El estilo de vida sedentario infantil, es decir, estar sentado o acostado como
postura predominante, es preocupante sobre todo en el sur de Europa, donde los niños/as
han dejado de jugar en las calles o de desplazarse a pie o en bicicleta al colegio, dada la
potencial inseguridad que conlleva, junto a un incremento de las actividades que suponen
un bajo nivel de energía con las consolas, videojuegos, Internet, etc. Por tanto, el
comportamiento sedentario lo encontramos en el entorno escolar, en el transporte y en el
tiempo libre. El sedentarismo está relacionado con una peor condición cardiorrespiratoria
(Varela-Moreiras et al., 2013).
El problema para la salud pública que supone el sobrepeso y la obesidad infantil
en Europa está siendo considerada una epidemia (Van Stralen et al., 2012; Wang &
Lobstein, 2006; cit. in De Ruiter et al., 2017; Manonelles-Marqueta et al., 2008), también
a nivel mundial (Aristizabal et al., 2015; Ferrari et al., 2012) es importante dar prioridad
a la prevención en las primeras edades de la vida del exceso de peso, evitando los
problemas asociados a corto y largo plazo (De Ruiter et al., 2017; Dobashi et al., 2017).
La prevención y tratamiento infantil del exceso de peso tiene una posición importante en
evitar la morbilidad y mortalidad en los adultos, prevención que debe conllevar un cambio
y mejora en el estilo de vida infantil (Martínez-Álvarez et al., 2013).
En la sociedad actual, en la que los niños/as son denominados “nativos digitales”,
han nacido inmersos en un mundo dominado por la pantalla, ya sea la pantalla del
ordenador, móvil, tablet o televisión; es ese uso de la pantalla, medido a través del tiempo
de uso de pantalla lo que cada vez mayor número de investigadores diagnostican como
factor relacionado con el sobrepeso y la obesidad, causante de problemas de salud
20
asociados, cuanto mayores sean los niveles de tiempo de pantalla, tal como nos indican
Stiglic & Viner (2019).
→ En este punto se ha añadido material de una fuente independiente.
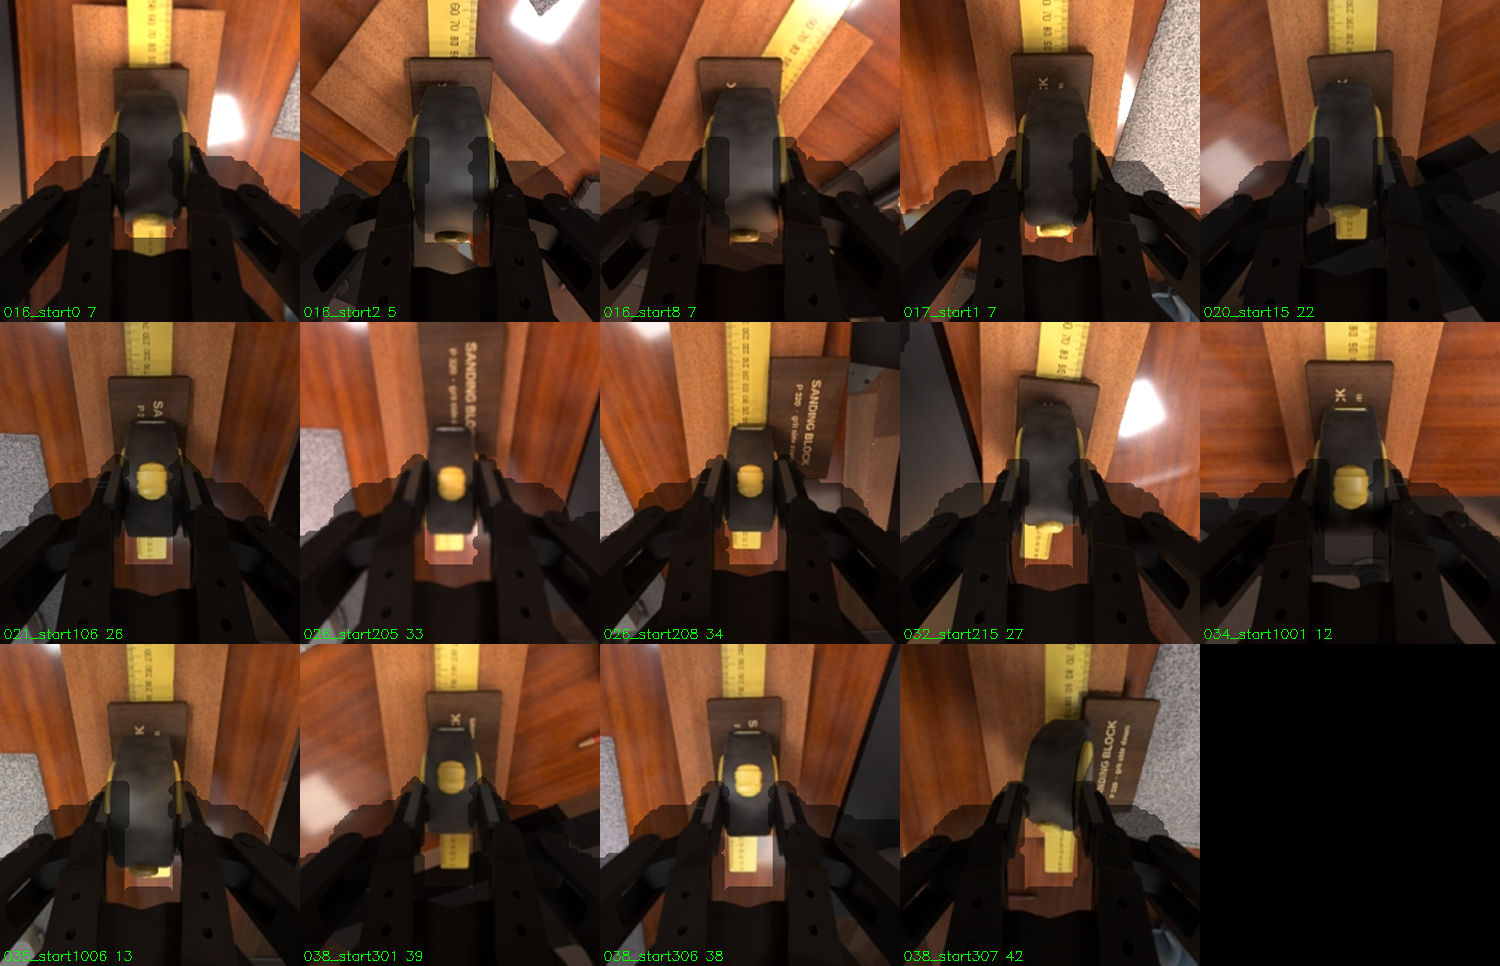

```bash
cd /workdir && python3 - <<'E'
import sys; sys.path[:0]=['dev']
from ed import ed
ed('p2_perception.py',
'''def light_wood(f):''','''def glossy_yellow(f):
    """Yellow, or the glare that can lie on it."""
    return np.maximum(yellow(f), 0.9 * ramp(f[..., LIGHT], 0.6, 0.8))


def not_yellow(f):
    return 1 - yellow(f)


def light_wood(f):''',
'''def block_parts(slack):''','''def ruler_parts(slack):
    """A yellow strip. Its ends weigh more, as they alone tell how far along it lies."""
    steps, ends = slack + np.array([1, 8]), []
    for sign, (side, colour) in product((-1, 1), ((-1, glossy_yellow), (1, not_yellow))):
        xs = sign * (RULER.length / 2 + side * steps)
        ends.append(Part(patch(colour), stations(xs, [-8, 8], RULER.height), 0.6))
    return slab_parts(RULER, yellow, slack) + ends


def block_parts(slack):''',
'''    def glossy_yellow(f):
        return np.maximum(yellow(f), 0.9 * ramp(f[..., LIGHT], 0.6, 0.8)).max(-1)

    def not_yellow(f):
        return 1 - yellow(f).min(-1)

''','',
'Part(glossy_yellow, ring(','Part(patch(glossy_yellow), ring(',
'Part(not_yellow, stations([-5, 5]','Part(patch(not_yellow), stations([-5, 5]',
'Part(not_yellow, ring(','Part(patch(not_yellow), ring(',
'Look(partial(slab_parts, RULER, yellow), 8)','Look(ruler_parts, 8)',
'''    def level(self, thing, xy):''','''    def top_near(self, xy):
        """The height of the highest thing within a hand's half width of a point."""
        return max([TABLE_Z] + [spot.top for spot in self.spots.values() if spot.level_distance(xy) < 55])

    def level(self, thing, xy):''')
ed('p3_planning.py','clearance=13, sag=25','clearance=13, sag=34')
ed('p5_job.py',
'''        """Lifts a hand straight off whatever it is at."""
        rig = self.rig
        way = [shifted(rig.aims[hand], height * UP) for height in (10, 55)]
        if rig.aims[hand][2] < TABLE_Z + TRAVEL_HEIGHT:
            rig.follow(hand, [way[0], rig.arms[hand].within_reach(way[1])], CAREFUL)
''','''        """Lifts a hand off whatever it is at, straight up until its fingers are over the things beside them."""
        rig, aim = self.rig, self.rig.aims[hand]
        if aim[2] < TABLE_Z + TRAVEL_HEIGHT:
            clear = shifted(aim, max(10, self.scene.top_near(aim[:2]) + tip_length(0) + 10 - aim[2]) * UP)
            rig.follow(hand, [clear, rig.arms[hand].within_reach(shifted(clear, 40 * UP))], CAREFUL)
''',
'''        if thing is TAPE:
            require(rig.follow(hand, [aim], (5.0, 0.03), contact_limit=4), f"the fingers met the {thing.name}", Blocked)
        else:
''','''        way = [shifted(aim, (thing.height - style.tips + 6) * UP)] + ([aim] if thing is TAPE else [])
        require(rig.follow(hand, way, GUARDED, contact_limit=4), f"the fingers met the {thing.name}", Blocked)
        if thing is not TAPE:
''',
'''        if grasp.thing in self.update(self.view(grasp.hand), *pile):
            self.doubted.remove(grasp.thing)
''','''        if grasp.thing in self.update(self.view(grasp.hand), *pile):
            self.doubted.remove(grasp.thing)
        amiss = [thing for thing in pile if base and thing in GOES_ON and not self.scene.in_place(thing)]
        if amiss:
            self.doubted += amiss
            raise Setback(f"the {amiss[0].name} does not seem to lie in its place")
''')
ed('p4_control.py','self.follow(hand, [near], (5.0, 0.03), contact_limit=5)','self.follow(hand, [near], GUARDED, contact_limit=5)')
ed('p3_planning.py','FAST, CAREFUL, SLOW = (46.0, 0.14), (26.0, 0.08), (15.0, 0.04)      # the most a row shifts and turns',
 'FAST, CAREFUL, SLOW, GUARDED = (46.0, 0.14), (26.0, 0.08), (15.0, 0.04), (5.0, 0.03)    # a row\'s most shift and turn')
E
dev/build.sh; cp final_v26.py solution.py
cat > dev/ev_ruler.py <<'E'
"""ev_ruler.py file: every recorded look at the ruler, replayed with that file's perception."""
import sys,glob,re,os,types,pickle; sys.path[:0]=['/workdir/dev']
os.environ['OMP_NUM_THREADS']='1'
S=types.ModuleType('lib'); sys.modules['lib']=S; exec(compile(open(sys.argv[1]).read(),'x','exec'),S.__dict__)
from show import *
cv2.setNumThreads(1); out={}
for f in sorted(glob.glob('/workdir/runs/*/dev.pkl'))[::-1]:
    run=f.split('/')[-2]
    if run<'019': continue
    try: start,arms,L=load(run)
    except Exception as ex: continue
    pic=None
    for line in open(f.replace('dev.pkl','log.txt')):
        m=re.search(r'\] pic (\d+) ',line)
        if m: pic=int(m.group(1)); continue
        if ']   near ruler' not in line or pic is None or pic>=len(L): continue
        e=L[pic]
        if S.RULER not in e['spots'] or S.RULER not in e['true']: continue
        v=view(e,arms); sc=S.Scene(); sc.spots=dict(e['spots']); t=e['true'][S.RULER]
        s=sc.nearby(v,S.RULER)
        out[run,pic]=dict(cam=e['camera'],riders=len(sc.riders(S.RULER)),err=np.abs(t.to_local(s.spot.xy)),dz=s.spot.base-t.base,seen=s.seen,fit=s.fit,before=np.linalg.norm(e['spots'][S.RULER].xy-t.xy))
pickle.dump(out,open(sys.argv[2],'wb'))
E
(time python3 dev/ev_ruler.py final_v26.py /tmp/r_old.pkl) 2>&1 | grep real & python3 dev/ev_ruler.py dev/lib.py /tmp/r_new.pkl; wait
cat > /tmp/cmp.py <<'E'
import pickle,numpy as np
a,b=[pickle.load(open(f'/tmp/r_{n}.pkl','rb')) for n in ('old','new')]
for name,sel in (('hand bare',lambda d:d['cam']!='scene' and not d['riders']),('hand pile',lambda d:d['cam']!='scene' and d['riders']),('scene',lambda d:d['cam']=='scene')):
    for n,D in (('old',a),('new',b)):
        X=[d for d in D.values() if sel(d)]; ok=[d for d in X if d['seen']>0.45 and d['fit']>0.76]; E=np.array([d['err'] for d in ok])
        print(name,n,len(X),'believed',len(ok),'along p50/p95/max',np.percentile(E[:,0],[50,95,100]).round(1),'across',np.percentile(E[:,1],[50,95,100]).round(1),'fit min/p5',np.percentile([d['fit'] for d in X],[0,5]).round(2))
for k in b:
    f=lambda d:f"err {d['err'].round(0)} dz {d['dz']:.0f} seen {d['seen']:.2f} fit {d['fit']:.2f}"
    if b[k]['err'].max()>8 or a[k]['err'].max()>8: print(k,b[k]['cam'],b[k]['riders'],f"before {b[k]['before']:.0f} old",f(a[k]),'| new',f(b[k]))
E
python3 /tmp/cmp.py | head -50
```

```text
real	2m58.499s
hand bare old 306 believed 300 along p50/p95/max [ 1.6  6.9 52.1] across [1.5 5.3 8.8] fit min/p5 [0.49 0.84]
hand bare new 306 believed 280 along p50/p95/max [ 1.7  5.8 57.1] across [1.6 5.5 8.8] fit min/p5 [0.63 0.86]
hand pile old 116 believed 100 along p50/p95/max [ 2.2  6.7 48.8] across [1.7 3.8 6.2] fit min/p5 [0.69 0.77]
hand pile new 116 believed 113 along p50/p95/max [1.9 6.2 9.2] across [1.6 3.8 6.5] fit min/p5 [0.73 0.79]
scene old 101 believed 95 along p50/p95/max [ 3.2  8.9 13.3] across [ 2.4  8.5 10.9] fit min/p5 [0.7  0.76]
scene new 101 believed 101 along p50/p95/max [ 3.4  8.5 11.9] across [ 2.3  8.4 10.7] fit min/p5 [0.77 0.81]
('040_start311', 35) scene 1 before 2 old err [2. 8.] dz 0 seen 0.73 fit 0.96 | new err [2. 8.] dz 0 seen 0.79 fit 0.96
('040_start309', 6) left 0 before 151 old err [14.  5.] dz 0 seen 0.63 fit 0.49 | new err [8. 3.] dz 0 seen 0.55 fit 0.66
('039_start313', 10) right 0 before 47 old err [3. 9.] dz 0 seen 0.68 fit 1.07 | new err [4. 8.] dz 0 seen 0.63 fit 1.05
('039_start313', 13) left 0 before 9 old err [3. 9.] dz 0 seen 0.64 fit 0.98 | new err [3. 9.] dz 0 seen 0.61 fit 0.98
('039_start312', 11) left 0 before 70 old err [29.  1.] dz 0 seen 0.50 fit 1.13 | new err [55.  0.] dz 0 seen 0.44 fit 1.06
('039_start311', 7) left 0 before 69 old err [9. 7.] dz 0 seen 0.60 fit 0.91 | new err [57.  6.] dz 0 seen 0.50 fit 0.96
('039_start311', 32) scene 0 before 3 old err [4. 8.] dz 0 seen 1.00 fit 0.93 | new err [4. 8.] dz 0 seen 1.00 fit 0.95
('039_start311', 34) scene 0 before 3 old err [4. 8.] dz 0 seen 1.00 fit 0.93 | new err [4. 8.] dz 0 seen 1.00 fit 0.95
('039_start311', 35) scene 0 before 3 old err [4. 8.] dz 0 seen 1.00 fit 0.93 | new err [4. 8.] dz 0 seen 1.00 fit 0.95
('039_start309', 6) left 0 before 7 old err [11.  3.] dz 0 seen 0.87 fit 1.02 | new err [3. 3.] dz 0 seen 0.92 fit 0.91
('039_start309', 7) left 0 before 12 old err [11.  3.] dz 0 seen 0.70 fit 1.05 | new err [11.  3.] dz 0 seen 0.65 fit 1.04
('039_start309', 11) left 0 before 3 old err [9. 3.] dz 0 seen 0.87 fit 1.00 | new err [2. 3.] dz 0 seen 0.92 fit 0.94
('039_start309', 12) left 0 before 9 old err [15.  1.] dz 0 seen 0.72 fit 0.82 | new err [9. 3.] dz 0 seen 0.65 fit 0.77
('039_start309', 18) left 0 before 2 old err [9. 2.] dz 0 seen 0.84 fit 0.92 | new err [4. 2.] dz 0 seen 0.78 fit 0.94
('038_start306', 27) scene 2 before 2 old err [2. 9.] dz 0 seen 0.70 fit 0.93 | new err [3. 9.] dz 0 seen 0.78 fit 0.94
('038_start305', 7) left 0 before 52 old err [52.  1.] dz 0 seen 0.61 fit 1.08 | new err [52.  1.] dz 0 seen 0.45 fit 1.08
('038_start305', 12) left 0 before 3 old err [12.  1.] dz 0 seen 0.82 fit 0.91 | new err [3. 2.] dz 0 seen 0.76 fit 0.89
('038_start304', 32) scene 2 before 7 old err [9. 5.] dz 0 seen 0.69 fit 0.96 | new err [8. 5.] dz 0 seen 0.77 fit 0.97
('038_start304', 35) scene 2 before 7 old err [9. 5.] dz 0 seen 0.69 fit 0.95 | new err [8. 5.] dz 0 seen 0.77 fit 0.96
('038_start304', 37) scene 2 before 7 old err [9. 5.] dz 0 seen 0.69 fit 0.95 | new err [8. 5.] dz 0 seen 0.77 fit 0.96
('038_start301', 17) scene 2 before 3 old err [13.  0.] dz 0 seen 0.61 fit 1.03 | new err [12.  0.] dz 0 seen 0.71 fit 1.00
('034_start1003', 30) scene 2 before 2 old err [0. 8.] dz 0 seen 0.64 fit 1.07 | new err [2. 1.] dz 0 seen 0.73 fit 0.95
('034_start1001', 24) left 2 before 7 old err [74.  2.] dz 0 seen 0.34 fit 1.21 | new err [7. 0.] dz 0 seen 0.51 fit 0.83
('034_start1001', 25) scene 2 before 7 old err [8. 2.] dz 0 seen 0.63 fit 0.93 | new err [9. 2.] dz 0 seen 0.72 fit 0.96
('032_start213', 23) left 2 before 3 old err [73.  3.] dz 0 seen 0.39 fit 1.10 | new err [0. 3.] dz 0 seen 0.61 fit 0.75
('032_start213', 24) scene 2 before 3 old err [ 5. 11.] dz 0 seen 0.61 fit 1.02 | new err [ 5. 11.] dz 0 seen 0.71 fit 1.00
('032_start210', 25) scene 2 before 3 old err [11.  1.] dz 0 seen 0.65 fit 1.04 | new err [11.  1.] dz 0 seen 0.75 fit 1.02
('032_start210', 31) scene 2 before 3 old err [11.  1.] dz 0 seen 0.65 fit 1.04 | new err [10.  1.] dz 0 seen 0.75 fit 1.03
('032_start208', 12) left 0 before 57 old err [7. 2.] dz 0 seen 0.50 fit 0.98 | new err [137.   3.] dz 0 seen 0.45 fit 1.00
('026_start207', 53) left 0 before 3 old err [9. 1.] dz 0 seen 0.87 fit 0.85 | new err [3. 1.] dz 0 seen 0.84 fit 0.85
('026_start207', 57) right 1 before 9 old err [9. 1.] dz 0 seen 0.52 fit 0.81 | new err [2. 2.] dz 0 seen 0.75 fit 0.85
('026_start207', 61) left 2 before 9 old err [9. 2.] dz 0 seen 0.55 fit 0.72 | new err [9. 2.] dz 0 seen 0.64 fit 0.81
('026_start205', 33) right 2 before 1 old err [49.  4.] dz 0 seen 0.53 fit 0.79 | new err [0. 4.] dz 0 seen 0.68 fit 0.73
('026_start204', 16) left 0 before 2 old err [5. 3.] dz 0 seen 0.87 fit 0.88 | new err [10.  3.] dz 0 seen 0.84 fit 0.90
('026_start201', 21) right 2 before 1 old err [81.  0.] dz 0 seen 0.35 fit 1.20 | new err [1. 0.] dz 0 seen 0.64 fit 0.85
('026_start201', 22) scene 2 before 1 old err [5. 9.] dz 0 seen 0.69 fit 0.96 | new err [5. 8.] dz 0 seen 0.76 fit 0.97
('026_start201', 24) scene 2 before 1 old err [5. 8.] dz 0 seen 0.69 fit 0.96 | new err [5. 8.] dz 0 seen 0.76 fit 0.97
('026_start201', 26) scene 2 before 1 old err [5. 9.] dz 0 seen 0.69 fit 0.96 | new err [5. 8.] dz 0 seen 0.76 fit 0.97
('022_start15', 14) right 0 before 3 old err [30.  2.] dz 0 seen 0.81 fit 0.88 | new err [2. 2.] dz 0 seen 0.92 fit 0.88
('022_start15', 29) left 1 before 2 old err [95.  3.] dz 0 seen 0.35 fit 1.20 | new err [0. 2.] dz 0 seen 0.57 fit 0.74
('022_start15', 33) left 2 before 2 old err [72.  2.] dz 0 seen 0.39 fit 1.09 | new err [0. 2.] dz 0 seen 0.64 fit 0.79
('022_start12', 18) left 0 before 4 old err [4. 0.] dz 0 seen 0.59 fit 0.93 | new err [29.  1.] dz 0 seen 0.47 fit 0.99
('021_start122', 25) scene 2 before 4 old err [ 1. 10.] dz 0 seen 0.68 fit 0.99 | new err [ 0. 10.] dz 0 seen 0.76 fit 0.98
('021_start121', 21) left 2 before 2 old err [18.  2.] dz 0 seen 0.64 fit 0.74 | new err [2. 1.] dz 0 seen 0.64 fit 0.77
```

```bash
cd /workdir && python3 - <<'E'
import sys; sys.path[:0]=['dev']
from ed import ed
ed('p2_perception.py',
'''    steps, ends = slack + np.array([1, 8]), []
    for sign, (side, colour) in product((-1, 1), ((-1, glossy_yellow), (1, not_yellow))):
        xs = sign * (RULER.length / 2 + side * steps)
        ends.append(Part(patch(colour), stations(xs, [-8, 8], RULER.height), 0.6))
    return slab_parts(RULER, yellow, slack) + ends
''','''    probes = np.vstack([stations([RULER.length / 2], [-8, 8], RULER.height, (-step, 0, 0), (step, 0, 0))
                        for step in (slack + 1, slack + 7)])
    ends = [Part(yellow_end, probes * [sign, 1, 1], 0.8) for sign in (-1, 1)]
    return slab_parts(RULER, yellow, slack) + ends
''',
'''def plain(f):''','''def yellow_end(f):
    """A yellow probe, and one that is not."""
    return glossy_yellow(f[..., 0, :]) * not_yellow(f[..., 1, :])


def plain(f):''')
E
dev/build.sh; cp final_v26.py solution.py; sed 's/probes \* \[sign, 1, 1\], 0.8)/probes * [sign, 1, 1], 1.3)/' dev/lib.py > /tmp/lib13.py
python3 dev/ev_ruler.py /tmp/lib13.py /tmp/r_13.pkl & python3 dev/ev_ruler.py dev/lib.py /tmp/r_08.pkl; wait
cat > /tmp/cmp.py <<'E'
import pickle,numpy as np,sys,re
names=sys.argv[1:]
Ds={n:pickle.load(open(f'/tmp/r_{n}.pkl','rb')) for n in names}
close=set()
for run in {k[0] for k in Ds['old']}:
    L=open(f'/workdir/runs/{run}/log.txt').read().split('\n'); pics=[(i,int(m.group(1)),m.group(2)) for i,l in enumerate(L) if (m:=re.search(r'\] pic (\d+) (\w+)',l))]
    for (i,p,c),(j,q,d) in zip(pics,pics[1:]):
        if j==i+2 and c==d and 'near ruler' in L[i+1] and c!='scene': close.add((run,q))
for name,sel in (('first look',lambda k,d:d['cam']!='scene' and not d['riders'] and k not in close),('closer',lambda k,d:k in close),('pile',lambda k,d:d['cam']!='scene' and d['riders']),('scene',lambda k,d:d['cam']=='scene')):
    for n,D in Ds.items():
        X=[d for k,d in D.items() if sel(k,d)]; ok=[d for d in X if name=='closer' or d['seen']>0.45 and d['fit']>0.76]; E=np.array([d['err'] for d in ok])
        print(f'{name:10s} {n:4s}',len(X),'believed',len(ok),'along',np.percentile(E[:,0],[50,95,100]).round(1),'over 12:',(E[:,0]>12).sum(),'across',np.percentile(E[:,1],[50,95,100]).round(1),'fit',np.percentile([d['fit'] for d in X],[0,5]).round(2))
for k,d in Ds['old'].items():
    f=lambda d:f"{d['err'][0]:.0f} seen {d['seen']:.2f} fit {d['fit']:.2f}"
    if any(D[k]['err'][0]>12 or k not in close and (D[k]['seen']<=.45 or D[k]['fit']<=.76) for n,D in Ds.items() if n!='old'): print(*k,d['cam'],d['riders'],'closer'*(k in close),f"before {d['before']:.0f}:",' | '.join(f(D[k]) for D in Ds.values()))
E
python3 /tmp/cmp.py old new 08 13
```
Este estudio de reciente publicación evidencia además la relación
entre el tiempo de uso de pantalla y una mayor ingesta de alimentos poco saludables y,
por tanto, una peor calidad de vida; además de peor autoestima, peor salud psicosocial,
síndrome metabólico y peor condición respiratoria. En este sentido, Klesges et al. (1993)
ya confirmó que la tasa metabólica (gasto energético en reposo) se reduce con el tiempo
de televisión, afectando por tanto al sobrepeso y obesidad; Domingues-Monatari et al.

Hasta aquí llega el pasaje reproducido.